A generic mcp server fuzzer

Installation
Run this command in your terminal to add the MCP server to Claude Code.
Run in terminal:
Command
claude mcp add --transport stdio agent-hellboy-mcp-server-fuzzer python -m mcp_fuzzer \
  --env PYTHONWARNINGS="ignore"

How to use

MCP Server Fuzzer is a comprehensive fuzzing tool designed to test MCP servers. It supports both tool-argument fuzzing and protocol-type fuzzing across multiple transport protocols, with built-in safety, asynchronous execution, and rich reporting. The tool can fuzz HTTP, SSE, and Stdio endpoints, generate diverse inputs using grammar- and black-box-based strategies, and export results in formats like JSON, CSV, HTML, and Markdown. Use the fuzzer to assess conformance to the MCP schema while uncovering robustness and safety gaps.

To use it, install the package (via PyPI or from source) and run the mcp_fuzzer CLI. You can fuzz a live server over HTTP, or test a local/stdio server by pointing the endpoint to a command that starts the server in the same process or container.

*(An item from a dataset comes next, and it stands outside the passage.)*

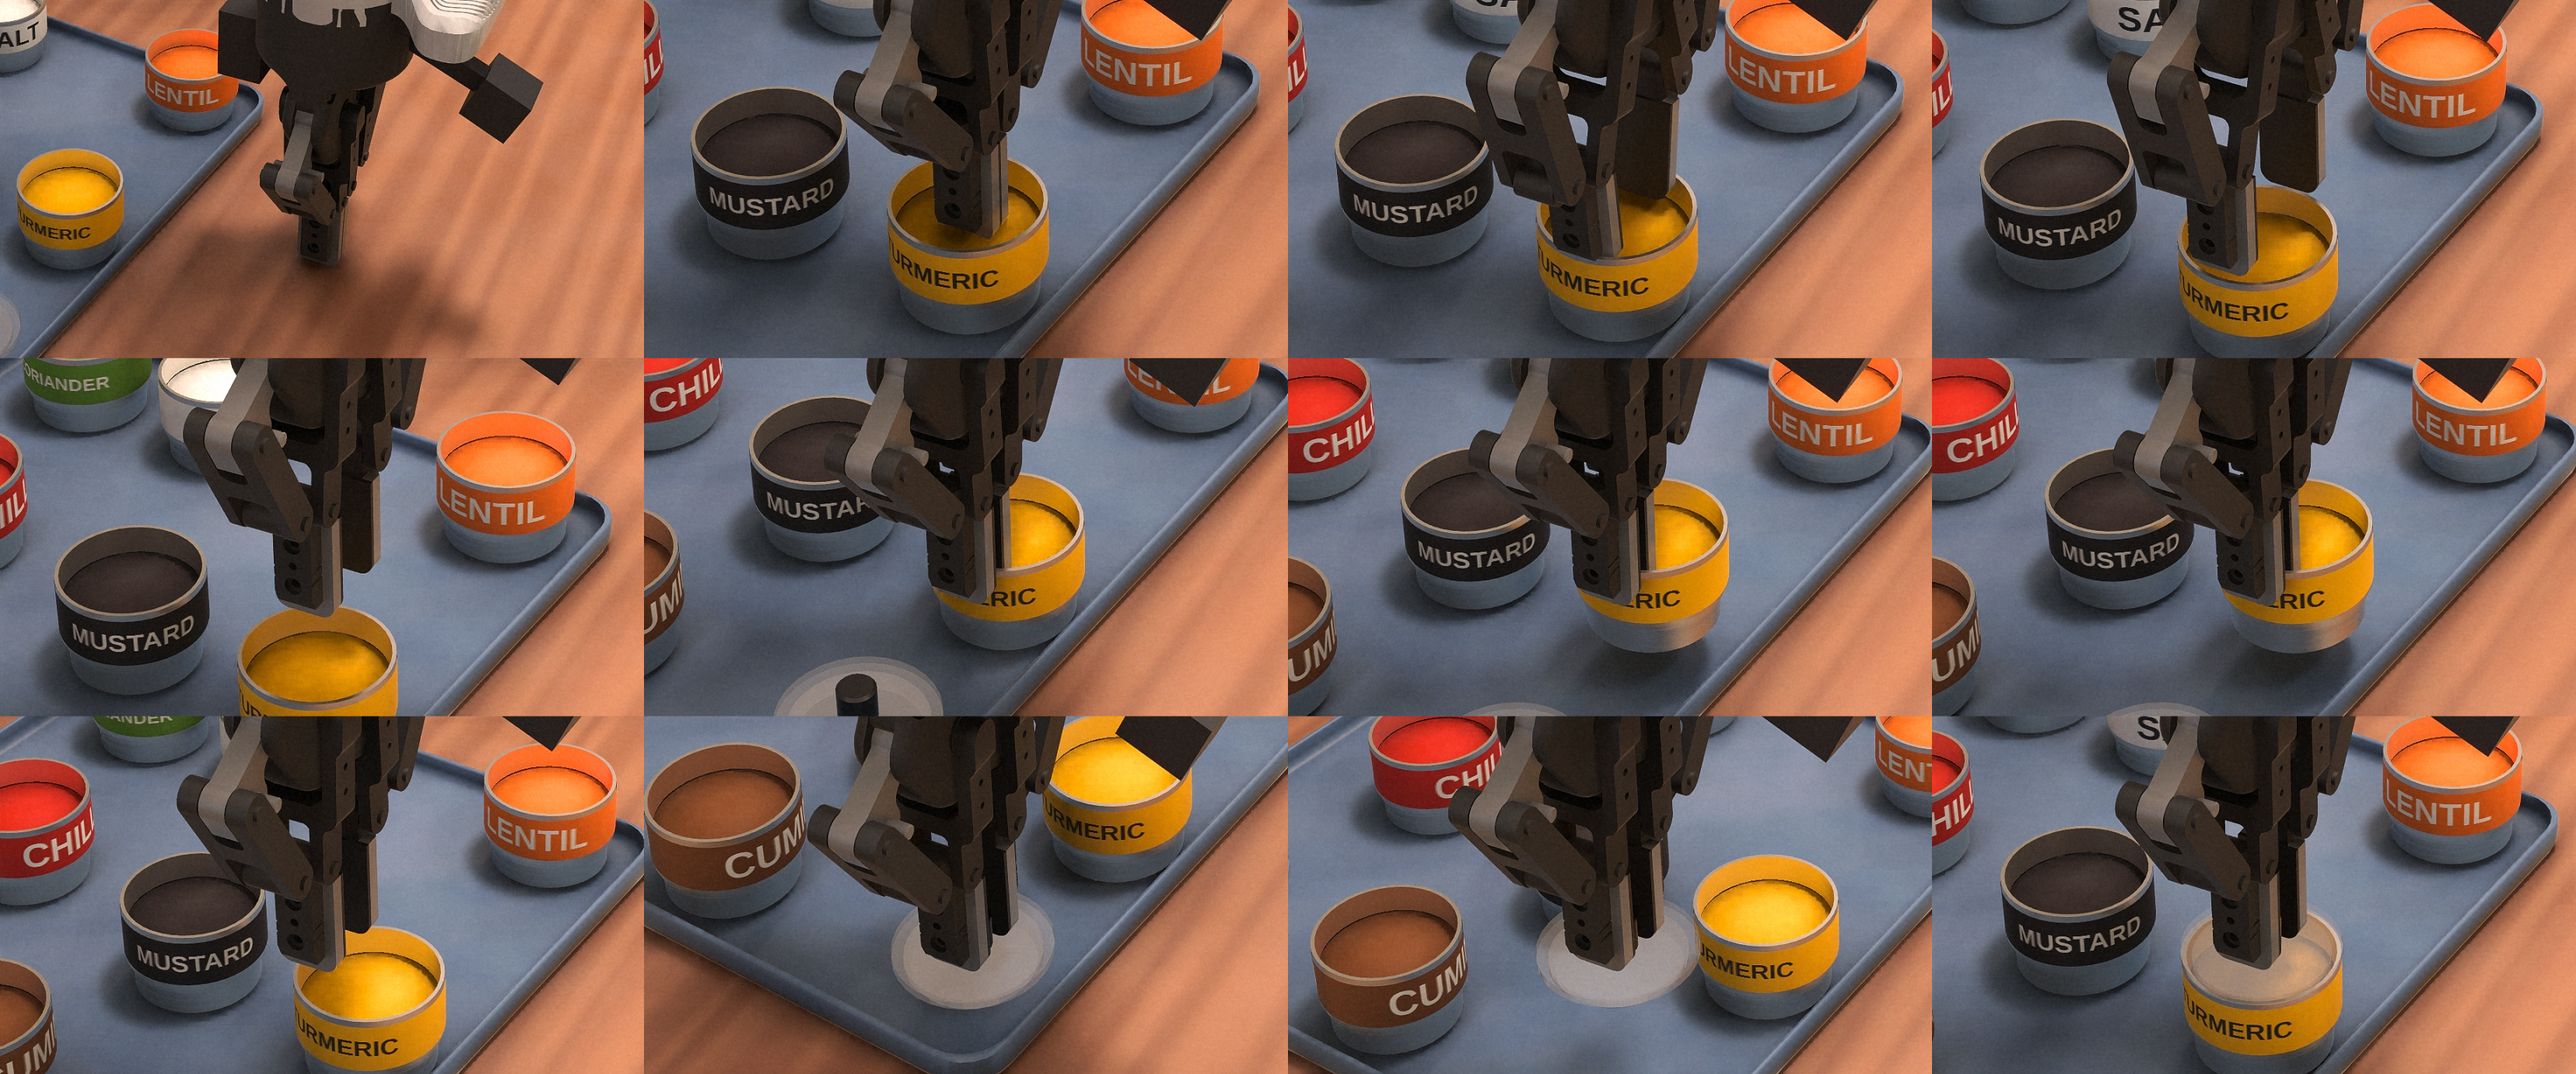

The tool supports two-phase fuzzing, safety system options, and multiple output configurations, allowing you to tailor the run for production-like scenarios or rapid iteration during development.

How to install

Prerequisites:

  • Python 3.10+ installed on your system
  • pip (Python package manager)

Installation options:

  1. Install from PyPI (recommended): pip install mcp-fuzzer

  2. Install from source (includes MCP spec submodule): git clone --recursive https://github.com/Agent-Hellboy/mcp-server-fuzzer.git cd mcp-server-fuzzer

    If you cloned without submodules, initialize them:

    git submodule update --init --recursive pip install -e .

Validation:

  • Ensure the mcp_fuzzer command is available in PATH by running: mcp-fuzzer --help

Additional notes

Tips and common considerations:

  • The fuzzer supports safety features to prevent dangerous operations; enable or customize safety via CLI flags or config as needed.
  • For containerized usage, mount /output for reports, and provide /servers or appropriate endpoints depending on your protocol (HTTP, SSE, or Stdio).
  • When testing stdio servers, you can run the server inside the container and point the endpoint to the internal command (e.g., "python ./server.py" or "node server.js stdio").
  • Review exported reports to understand fuzzing coverage and safety summaries; JSON and HTML outputs are useful for CI integration and human review.
  • If running locally, ensure network access to target endpoints and consider running in two phases (realistic then aggressive) for balanced coverage.